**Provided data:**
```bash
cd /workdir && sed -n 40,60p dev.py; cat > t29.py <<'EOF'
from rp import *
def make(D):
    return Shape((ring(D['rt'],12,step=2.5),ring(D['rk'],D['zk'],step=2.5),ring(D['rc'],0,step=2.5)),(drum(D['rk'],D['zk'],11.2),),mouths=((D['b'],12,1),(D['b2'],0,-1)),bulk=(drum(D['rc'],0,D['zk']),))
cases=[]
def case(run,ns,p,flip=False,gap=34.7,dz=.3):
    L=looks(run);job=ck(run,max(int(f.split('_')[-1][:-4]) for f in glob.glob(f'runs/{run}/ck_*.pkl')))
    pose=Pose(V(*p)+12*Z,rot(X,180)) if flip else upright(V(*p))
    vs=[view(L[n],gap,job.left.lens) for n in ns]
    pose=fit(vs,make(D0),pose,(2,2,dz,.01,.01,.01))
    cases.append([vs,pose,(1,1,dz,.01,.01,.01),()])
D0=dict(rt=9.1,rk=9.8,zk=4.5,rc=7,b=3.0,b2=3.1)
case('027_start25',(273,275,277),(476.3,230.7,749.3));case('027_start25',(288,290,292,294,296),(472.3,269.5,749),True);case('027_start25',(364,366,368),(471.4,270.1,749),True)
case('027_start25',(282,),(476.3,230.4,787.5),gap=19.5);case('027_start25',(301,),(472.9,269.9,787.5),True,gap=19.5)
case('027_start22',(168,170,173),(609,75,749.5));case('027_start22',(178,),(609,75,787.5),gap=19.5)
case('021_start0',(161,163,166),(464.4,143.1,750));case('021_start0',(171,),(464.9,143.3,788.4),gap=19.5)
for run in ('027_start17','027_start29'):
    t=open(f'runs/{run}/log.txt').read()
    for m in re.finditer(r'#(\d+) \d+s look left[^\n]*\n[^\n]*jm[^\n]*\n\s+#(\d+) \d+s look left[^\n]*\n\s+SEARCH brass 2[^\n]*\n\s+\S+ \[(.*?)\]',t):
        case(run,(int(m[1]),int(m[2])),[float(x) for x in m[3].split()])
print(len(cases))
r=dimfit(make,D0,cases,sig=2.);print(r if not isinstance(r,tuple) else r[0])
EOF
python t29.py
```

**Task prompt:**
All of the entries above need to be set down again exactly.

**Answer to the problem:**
```bash
cd /workdir && sed -n 40,60p dev.py; cat > t29.py <<'EOF'
from rp import *
def make(D):
    return Shape((ring(D['rt'],12,step=2.5),ring(D['rk'],D['zk'],step=2.5),ring(D['rc'],0,step=2.5)),(drum(D['rk'],D['zk'],11.2),),mouths=((D['b'],12,1),(D['b2'],0,-1)),bulk=(drum(D['rc'],0,D['zk']),))
cases=[]
def case(run,ns,p,flip=False,gap=34.7,dz=.3):
    L=looks(run);job=ck(run,max(int(f.split('_')[-1][:-4]) for f in glob.glob(f'runs/{run}/ck_*.pkl')))
    pose=Pose(V(*p)+12*Z,rot(X,180)) if flip else upright(V(*p))
    vs=[view(L[n],gap,job.left.lens) for n in ns]
    pose=fit(vs,make(D0),pose,(2,2,dz,.01,.01,.01))
    cases.append([vs,pose,(1,1,dz,.01,.01,.01),()])
D0=dict(rt=9.1,rk=9.8,zk=4.5,rc=7,b=3.0,b2=3.1)
case('027_start25',(273,275,277),(476.3,230.7,749.3));case('027_start25',(288,290,292,294,296),(472.3,269.5,749),True);case('027_start25',(364,366,368),(471.4,270.1,749),True)
case('027_start25',(282,),(476.3,230.4,787.5),gap=19.5);case('027_start25',(301,),(472.9,269.9,787.5),True,gap=19.5)
case('027_start22',(168,170,173),(609,75,749.5));case('027_start22',(178,),(609,75,787.5),gap=19.5)
case('021_start0',(161,163,166),(464.4,143.1,750));case('021_start0',(171,),(464.9,143.3,788.4),gap=19.5)
for run in ('027_start17','027_start29'):
    t=open(f'runs/{run}/log.txt').read()
    for m in re.finditer(r'#(\d+) \d+s look left[^\n]*\n[^\n]*jm[^\n]*\n\s+#(\d+) \d+s look left[^\n]*\n\s+SEARCH brass 2[^\n]*\n\s+\S+ \[(.*?)\]',t):
        case(run,(int(m[1]),int(m[2])),[float(x) for x in m[3].split()])
print(len(cases))
r=dimfit(make,D0,cases,sig=2.);print(r if not isinstance(r,tuple) else r[0])
EOF
python t29.py
```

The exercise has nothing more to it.